Собралась огромная толпа. Окрестные жители явились в городок, а все горожане высыпали на улицу. Два или три местных заводика в тот день стояли. Школы были закрыты.
Я помню, как на тротуаре вдоль главной улицы собрались ветераны Гражданской войны. Они вспоминали свою войну и свою юность. Мне особенно запомнился один старик, некий Джим Лейн. Он сидел в тюрьме в Андерсонвилле. Его брат умер там от голода у него на глазах [67].Это был высокий старик, и его худое лицо возвышалось над головами всхлипывающих женщин. Он тоже всхлипывал. Я видел, как по его ввалившимся старческим щекам катились слезы.
Там стояла и моя бывшая школьная учительница. Это была дородная, крепко сбитая женщина лет сорока. Она выбежала из толпы. Она обняла меня.
— О, мальчик, мальчик, — произнесла она.
Я помню, что пытался казаться суровым, сохранять равнодушный вид. Наша маленькая компания местных героев состояла в основном из мальчишек. Маршируя, мы то и дело перешептывались между собой.
— Какого черта?
— Хоть бы они прекратили.
Думаю, мы все вздохнули с облегчением, когда сели в поезд и оставили город позади. Вдобавок в толпе у реки вместе с другими девушками стояла она и смотрела на то, как мы маршируем по главной улице.
У нее по щекам тоже катились слезы. Я помню, что, когда мы проходили мимо, она отделилась от остальных и направилась ко мне.
— О-о, — плакала она. Наверное, она хотела меня обнять.
— Прости, что я была неверна. Прости. Прости.
Я понятия не имею, что она хотела сказать. Она подбежала ко мне, и я отвернулся.
Я презрительно рассмеялся.
— Ха! Мне нет до тебя дела. Ступай к своему ювелирному клерку. Ты предала меня, и теперь я иду умирать за свою страну.
Конечно, я ничего такого не сказал. Что мне следовало бы сказать, я придумал потом, в поезде. Но все же я от нее отвернулся, сделал вид, что не заметил ее устремленного ко мне лица. Я отомстил.
Из нашего городка мы поехали в Толедо, где переночевали в большом арсенале; среди нас был один парень, сын кабатчика, который взобрался на балкон и запел. Я почувствовал зависть.

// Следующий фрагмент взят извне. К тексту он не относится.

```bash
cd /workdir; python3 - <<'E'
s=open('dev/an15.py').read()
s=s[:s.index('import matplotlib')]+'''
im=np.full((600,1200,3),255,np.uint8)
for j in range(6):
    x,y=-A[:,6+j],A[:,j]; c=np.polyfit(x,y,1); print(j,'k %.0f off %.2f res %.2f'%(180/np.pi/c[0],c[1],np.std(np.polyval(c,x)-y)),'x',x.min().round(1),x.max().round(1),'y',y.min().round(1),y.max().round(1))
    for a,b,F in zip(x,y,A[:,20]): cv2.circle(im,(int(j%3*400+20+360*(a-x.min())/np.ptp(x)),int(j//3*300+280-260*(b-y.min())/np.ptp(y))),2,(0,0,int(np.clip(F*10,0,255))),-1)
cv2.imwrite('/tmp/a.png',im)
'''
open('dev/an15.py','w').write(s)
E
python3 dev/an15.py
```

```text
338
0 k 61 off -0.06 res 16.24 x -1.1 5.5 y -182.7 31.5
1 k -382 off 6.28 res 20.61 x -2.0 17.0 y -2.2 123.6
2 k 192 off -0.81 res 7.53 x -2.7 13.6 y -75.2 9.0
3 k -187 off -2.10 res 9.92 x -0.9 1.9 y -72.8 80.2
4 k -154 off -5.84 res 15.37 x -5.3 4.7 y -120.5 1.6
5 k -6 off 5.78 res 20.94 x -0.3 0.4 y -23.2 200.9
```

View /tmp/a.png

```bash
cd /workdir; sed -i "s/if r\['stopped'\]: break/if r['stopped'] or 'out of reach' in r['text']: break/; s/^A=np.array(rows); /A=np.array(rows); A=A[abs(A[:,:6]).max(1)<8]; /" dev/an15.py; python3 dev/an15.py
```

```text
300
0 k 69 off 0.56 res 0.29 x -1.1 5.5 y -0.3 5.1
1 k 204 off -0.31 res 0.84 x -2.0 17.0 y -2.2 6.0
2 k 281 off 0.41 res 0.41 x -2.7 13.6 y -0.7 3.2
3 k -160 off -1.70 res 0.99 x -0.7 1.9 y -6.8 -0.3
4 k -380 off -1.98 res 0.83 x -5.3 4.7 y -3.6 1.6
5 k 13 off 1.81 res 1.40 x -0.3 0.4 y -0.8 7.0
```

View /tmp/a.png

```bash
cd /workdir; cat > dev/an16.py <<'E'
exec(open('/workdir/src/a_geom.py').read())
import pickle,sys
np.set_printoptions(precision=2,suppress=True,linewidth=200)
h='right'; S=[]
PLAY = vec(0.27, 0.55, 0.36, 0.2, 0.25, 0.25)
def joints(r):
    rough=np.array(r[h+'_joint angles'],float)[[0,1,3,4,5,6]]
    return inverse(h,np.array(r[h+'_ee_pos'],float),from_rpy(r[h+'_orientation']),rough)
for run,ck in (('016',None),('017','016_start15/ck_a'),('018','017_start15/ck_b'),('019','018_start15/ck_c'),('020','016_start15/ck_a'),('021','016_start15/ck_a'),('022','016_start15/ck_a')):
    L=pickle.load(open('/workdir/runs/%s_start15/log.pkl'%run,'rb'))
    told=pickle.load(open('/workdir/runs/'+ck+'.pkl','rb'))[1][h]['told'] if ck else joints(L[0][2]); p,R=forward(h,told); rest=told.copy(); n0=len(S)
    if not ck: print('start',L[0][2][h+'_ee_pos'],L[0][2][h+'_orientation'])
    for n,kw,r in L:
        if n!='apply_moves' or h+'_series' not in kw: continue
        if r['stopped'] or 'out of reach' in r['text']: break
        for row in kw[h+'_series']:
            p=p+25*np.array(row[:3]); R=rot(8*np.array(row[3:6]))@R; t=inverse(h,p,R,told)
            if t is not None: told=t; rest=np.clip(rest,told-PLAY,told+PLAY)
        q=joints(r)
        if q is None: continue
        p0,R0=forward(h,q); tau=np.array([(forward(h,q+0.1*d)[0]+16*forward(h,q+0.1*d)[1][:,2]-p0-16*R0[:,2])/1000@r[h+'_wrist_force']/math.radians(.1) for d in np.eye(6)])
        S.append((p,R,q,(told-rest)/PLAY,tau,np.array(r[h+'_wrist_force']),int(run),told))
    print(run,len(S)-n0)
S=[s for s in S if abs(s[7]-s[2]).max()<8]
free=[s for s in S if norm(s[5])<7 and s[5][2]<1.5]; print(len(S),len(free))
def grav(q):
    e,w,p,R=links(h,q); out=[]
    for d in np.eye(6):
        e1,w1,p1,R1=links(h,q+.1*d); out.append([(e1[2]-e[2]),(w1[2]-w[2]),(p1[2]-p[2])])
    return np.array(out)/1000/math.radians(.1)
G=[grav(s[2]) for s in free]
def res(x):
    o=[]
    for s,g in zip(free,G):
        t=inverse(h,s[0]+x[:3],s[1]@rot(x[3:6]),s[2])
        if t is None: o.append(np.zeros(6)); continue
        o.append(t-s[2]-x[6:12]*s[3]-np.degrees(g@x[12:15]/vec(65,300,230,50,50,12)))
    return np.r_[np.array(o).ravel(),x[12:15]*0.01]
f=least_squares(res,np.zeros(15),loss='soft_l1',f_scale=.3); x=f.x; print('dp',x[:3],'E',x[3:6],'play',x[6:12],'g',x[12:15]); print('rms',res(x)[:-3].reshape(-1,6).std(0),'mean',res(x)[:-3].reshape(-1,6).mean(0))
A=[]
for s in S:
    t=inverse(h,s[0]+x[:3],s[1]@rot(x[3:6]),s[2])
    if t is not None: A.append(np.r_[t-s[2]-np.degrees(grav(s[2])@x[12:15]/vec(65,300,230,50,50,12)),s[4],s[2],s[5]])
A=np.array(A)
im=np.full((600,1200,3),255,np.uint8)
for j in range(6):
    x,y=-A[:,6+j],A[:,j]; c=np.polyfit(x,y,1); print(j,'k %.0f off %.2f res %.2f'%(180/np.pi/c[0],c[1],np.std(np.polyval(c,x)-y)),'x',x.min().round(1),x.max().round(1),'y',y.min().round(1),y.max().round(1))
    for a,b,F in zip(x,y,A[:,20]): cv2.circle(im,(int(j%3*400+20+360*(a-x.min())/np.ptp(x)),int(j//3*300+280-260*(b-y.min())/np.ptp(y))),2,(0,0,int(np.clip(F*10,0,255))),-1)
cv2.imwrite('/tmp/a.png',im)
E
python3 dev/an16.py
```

пел он, и сердце мое учащенно билось. Внезапно меня охватили патриотические чувства. Разве могло что-то другое, кроме патриотизма, привести меня домой из Чикаго и заставить вступить в армию? Я был, как и остальные в нашей компании, мальчишкой из маленького городка на Среднем Западе [68], а Куба была далеко. Мы оставались самими собой — сыновьями фермеров, лавочников, рабочих. Среди нас были хулиганы и послушные, тихие мальчики, те, кто боялся, и много таких, как я, кто лишь хотел выглядеть смелым и равнодушным. Естественно, наши сердца не волновали страдания кубинского народа. Если их что-то и волновало, так это жажда приключений. Больше всего нам хотелось повидать мир, новые, незнакомые места, и, пока сын кабатчика пел, я представлял себе не страдающий народ, освобожденный нами от рабства, а себя, как я стою на балкончике вместо этого парня. Во мне всегда было что-то от эстрадного актера, как это и должно быть в каждом рассказчике, и мне хотелось заставлять сердца других так же учащенно биться, как билось от песни мое.